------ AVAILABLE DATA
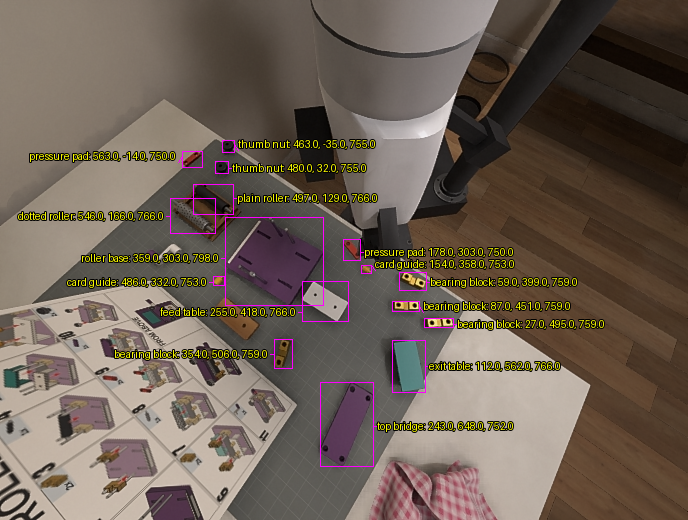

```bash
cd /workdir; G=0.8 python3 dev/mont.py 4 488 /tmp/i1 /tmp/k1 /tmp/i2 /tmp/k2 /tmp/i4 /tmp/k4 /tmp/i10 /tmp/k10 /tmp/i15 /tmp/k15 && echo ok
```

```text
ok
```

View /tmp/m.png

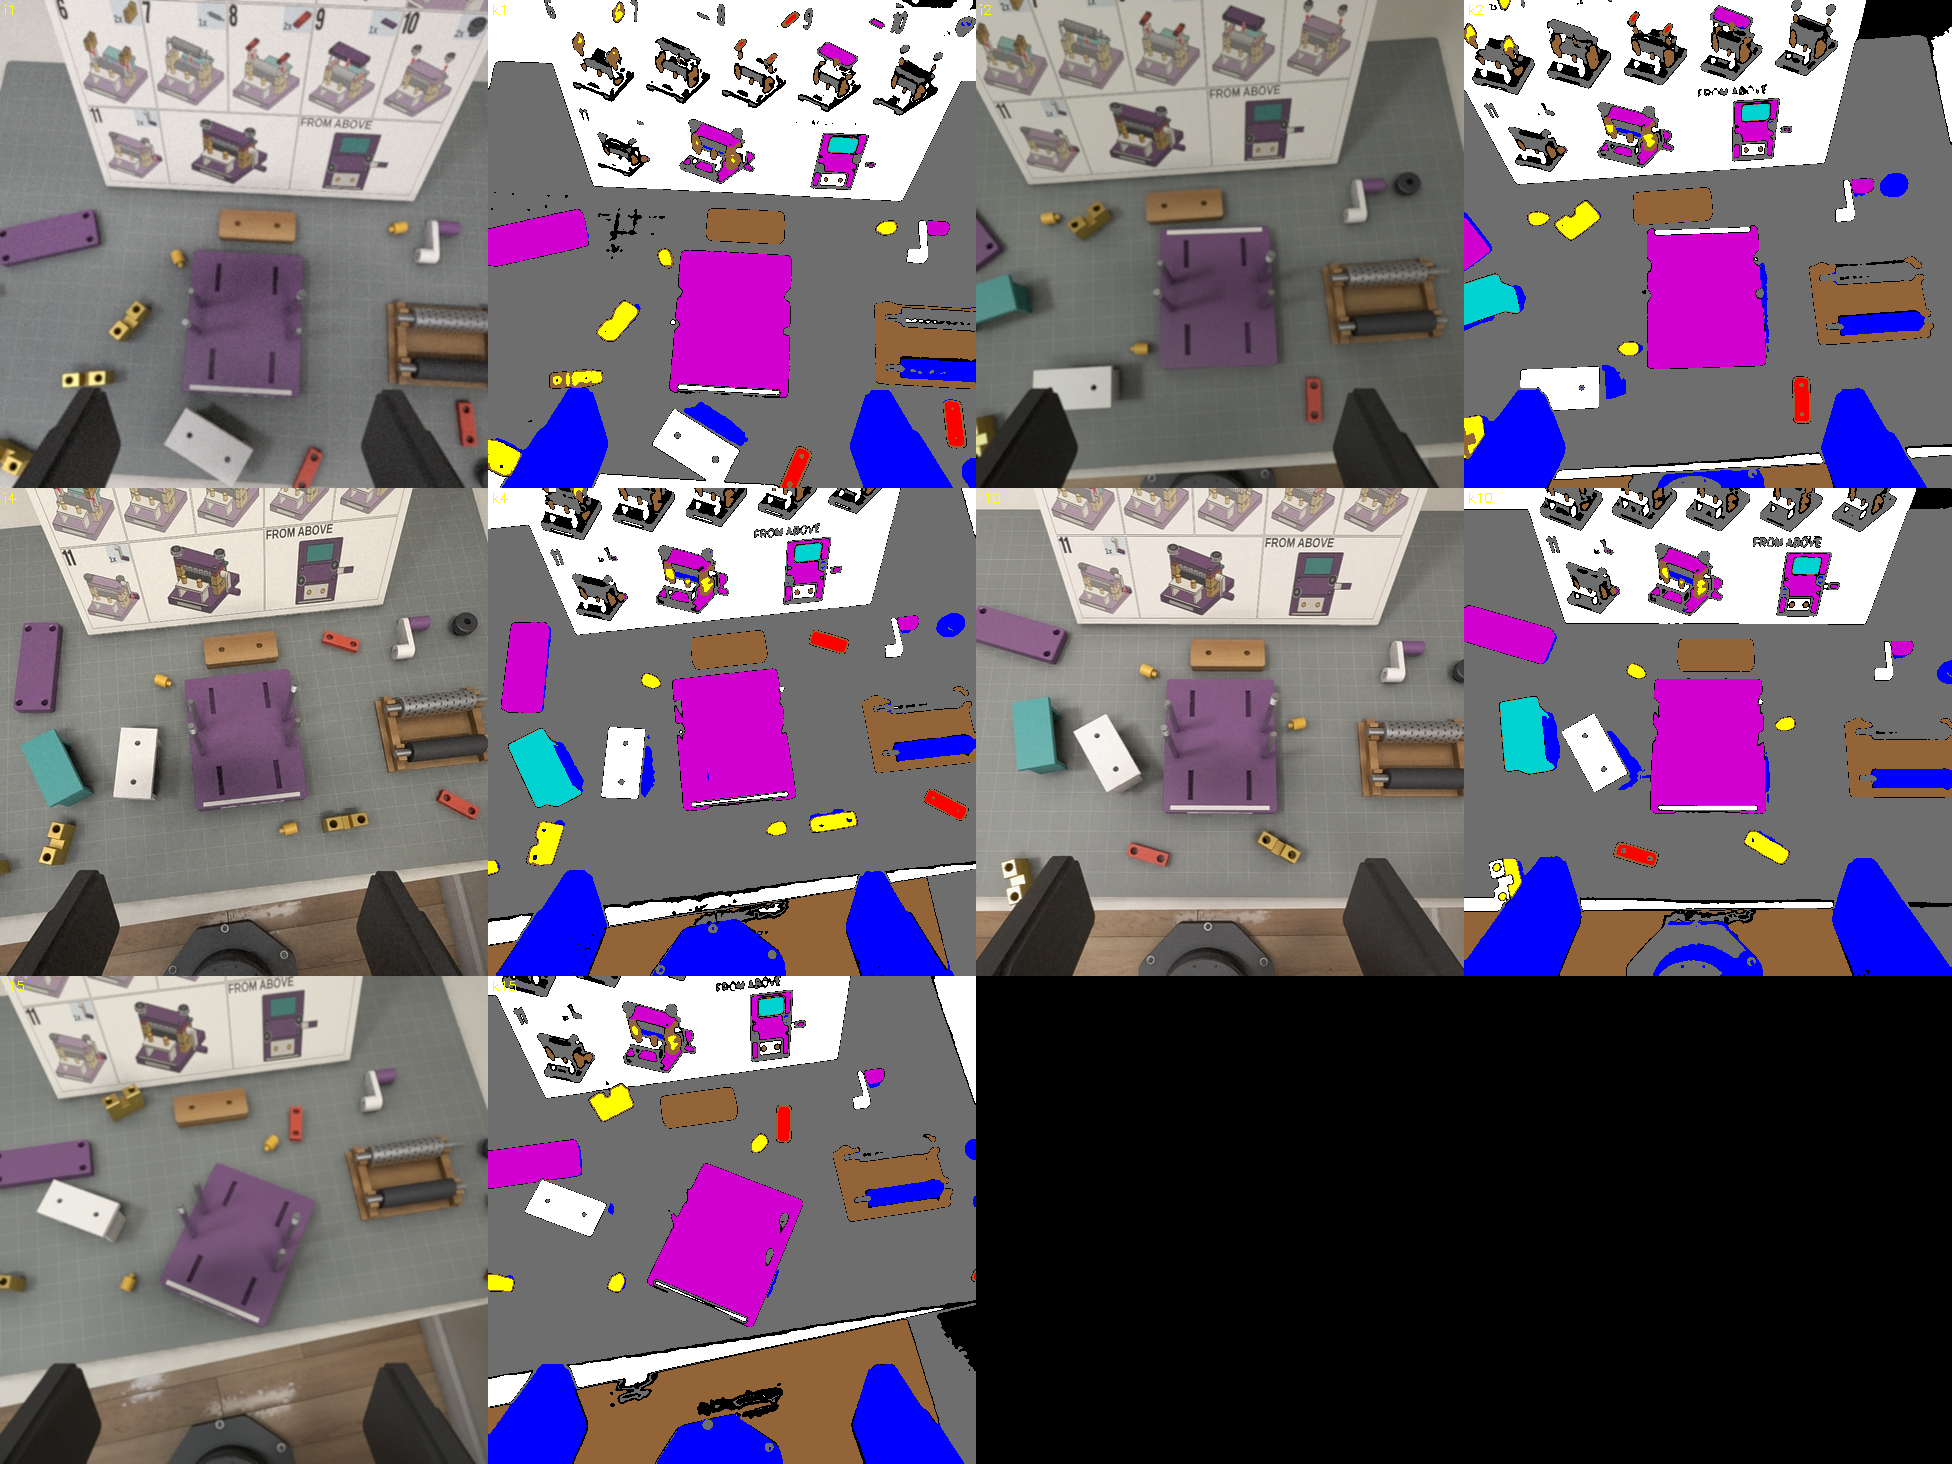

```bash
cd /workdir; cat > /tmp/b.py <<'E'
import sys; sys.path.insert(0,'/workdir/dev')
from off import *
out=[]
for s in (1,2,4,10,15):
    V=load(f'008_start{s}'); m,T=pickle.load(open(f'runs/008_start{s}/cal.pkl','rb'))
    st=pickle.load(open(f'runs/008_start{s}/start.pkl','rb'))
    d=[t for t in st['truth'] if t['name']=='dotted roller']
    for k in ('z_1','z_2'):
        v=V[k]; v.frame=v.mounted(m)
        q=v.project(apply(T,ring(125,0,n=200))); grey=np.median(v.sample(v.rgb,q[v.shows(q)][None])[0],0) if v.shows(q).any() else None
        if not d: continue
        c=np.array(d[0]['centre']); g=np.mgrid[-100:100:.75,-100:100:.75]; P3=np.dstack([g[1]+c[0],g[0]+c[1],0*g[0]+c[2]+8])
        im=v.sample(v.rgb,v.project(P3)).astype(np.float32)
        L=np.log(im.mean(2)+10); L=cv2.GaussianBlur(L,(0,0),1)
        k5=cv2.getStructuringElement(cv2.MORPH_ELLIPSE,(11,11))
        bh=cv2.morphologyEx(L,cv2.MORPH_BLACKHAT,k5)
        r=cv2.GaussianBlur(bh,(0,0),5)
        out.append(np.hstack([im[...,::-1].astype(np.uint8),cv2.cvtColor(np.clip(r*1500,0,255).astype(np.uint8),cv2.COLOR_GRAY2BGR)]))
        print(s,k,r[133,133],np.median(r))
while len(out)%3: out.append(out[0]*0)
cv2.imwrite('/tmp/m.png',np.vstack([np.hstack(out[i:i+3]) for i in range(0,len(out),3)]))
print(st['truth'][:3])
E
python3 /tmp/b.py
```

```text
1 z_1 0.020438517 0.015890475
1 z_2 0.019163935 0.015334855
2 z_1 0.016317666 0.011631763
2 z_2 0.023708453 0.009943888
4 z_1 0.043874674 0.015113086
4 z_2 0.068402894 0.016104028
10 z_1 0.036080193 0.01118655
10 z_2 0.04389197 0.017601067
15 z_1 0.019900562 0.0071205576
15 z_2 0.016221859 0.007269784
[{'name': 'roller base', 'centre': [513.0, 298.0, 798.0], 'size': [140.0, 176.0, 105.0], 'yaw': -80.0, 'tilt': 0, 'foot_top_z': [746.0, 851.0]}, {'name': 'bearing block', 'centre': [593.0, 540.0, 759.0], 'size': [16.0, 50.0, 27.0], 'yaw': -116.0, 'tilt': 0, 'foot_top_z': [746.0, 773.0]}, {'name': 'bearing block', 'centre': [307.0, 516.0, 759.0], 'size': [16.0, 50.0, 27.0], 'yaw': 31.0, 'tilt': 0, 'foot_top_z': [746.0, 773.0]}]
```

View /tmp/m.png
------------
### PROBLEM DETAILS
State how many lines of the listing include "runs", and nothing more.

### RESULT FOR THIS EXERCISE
2